当然といえば当然な構造で、UIDocumentクラスがファイルアクセスする際の煩雑な処理を全て隠蔽してくれます。
それとAppleデバイスでの開発経験がなかった人間の目線になりますが、次のような特徴があります。
- ファイルの Read / Write は非同期
- 基本的にファイルの読み書きは非同期で行われます
- ファイルの変更イベントを自動処理
- 例えば、開いているファイルがリネームされたり、内容が書き換えられるとUIDocumentオブジェクトへ自動反映されます
- 上記2つに関わりますが、デフォルトで排他制御を行ってくれます
- リファレンスでは Coordinated Reading / Writing と記載されています
- ファイルへ読み書きするプロシージャの実行タイミングをプロセス間レベルで調整してくれます(結果的に非同期ファイルアクセスとなる)
ドキュメントクラスの実装
UIDocumentのサブクラスを実装するためには、最低限次の2つのメソッドを実装します。
- contents(forType:)
- ドキュメントオブジェクト内のデータをファイル書き込み用にシリアライズする処理を実装します
- func load(fromContents contents: Any, ofType typeName: String?) throws
- ファイルの内容を読み込みドキュメントオブジェクト内にロードする処理を実装します
この2つの処理を実装するだけで基本的なことはUIDocumentクラスに任せて非同期かつ安全なドキュメントクラスが実装できます。
おわりに
UIDocumentクラスは前回記事のNSFileCoordinatorとNSFilePresenterを利用した実装に比べ非常に簡単な実装でドキュメント機能を実装できます。 おそらくほとんどのアプリはこのクラスの実装で十分でNSFileCoordinatorを直接使用する必要はないと思います。
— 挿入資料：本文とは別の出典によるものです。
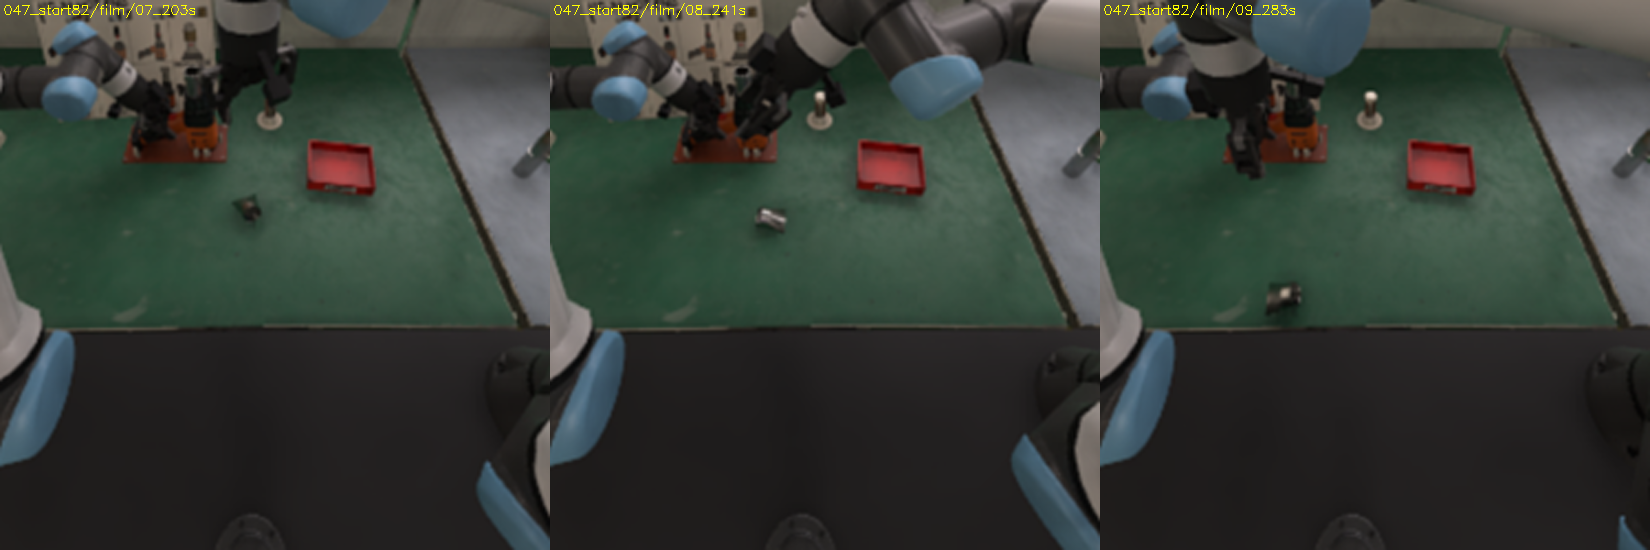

ただ、RabbitBoxではcontents()とload()でどうしても回避できない次のような問題があったため、結果的にはUIDocumentクラスは利用せず、NSFileCoordinatorとNSFilePresenterによる実装を行なっています。
- ドキュメントパッケージ読み書き時に全データをメモリ上へ乗せてしまう
RabbitBoxでは数GiBレベルのドキュメントパッケージを想定しているため、デバイスのメモリを使い切ってクラッシュしてしまいます。どうしてもこの問題が回避できなかったため、本クラスを利用せず低レベルの実装を行なっています。 この件に関しては、また時間があれば書こうかと思います。